Car il est nécessaire de le préciser mais avant d’être des Hommes qui excellent, ils sont d’abord des Hommes. Et comme l’histoire l’a maintes et maintes fois prouvé, l’Homme est loin d’être parfait et ne cesse de tomber au travers des obstacles qu’il rencontre au cours de sa vie. Ce n’est donc pas une capacité supérieure à celle des autres qui suffira à gommer cette caractéristique humaine. Soyons clair, l’Homme sera jusqu’à la fin en apprentissage et cela impliquera en tout temps des erreurs. Il faut en conséquence relativiser et ne pas oublier que leur place n’est pas sur une cime à nous regarder tel Dieu mais qu’elle est avec nous à regarder le ciel telle l’humanité.
Ne pas oublier que leur place n’est pas sur une cime à nous regarder tel Dieu mais qu’elle est avec nous à regarder le ciel telle l’humanité.
Malgré tout, ces épreuves permettent de développer une forme de résilience et ceux parvenant à s’élever au-dessus de tout cela pourront obtenir une force supplémentaire. Ils inspireront durablement et seront capables d’affronter des obstacles encore plus grands tout en tendant la main à ceux qui voudront les suivre sur ce chemin sinueux.
Inspiration
Et oui. Les meilleurs entraîneront toujours une constellation de personnes prêts à poursuivre cet idéal. Emplis d’ambition et de rêve, l’existence physique de cet idéal rend à leurs yeux la possibilité de parcourir le même chemin et d’égaler voire surpasser ce qui pourrait de prime abord paraître inatteignable. Et c’est en cela également que la supériorité a un intérêt car elle est créatrice de leaders. Il y a ceux qui vont concrètement aider les autres à suivre leur voie et il y a ceux dont les actions vont se suffire à elles-mêmes pour guider ceux cherchant leur chemin. Dans tous les cas, le phénomène crée une inertie positive et la tendance devient exponentielle dés lors que chacun à son échelle insuffle à son tour cette inspiration. Ainsi le mouvement perdure à travers les âges et la flamme d’une volonté finalement commune à tous ceux l’ayant porté ne cesse de croître.

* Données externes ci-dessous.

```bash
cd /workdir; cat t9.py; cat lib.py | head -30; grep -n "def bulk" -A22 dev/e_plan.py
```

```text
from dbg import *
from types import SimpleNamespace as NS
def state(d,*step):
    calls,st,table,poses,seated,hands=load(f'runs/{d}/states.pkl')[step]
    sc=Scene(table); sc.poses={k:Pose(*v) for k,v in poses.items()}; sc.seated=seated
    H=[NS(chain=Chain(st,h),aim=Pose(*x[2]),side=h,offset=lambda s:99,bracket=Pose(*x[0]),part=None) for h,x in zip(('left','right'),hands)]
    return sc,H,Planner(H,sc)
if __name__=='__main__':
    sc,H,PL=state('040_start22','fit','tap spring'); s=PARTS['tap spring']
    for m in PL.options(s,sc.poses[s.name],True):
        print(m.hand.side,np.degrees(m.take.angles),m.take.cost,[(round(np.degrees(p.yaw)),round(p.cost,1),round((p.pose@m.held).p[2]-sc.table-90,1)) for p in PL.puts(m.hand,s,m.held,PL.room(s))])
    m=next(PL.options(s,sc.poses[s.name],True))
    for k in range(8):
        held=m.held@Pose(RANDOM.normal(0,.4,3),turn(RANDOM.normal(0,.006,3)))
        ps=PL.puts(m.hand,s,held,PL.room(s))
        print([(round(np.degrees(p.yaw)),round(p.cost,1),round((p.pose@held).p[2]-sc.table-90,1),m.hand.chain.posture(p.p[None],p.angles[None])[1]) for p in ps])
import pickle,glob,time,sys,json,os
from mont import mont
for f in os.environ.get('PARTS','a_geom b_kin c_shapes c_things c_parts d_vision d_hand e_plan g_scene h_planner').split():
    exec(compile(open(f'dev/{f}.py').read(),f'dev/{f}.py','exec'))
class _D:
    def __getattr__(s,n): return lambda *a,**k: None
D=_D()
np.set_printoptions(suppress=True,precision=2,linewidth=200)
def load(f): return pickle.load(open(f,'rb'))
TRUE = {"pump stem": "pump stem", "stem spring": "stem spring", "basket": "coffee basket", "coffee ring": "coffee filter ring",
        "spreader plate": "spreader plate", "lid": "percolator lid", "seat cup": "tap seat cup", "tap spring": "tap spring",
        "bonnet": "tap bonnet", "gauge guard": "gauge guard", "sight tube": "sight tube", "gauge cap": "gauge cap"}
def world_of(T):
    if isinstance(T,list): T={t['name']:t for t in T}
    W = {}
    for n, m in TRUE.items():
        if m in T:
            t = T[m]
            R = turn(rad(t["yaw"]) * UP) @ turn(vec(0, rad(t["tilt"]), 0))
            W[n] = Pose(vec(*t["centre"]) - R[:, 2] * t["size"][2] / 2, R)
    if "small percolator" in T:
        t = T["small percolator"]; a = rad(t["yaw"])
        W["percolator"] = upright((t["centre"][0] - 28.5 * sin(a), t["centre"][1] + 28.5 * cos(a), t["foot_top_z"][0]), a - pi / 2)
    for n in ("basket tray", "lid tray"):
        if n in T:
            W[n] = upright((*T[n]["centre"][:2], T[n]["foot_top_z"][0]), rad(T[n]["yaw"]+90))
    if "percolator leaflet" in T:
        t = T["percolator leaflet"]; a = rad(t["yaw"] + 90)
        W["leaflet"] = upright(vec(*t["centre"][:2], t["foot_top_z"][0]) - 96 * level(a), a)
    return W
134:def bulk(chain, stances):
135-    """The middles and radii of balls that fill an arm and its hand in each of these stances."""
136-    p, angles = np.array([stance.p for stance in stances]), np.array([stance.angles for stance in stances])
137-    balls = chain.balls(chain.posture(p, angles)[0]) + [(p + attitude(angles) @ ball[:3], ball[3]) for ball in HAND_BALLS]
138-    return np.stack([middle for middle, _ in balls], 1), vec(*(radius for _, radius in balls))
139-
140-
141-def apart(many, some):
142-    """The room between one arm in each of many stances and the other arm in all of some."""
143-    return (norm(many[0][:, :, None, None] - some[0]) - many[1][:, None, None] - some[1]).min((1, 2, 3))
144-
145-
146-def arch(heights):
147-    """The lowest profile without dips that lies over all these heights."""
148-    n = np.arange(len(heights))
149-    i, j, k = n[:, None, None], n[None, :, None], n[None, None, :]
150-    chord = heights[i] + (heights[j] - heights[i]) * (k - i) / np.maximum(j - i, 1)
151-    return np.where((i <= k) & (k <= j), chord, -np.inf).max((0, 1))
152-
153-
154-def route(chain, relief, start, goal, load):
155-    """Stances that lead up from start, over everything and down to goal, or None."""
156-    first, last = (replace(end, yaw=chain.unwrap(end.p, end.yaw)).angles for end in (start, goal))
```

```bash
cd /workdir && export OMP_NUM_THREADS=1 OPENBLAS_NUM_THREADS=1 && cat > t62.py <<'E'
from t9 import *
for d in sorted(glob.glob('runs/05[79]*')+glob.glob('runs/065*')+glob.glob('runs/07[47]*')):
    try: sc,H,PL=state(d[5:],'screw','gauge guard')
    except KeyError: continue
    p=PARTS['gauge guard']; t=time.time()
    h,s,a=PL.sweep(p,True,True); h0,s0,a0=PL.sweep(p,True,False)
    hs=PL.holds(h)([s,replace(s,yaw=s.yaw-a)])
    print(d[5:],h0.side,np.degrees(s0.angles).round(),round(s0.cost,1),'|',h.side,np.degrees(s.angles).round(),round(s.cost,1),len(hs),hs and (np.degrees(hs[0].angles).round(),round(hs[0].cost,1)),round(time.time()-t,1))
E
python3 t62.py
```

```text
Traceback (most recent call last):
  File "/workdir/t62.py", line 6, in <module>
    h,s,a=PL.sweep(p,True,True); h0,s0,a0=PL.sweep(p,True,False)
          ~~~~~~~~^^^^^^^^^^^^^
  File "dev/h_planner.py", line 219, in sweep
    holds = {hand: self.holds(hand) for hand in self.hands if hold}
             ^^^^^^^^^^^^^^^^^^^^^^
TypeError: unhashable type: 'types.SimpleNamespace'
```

Être le meilleur signifie aussi passer le flambeau.
Conclusion
En somme, soyons les meilleurs. Cette volonté qui nous anime à toujours aller plus haut est comme une toile tissée à travers les siècles. Celle-ci nous entraîne dans son sillage et une fois à l’intérieur, elle ne nous lâche plus. A nous de voir désormais, jusqu’où nous pouvons aller et visons le sommet afin que le rêve derrière la cime continue à perdurer au travers de nos futurs et entraîne avec lui de nouveaux aspirants.
Être supérieur aux autres est une force et non une faiblesse. Mais la véritable supériorité se situe dans la capacité à faire preuve d’humilité en conscience de cette force.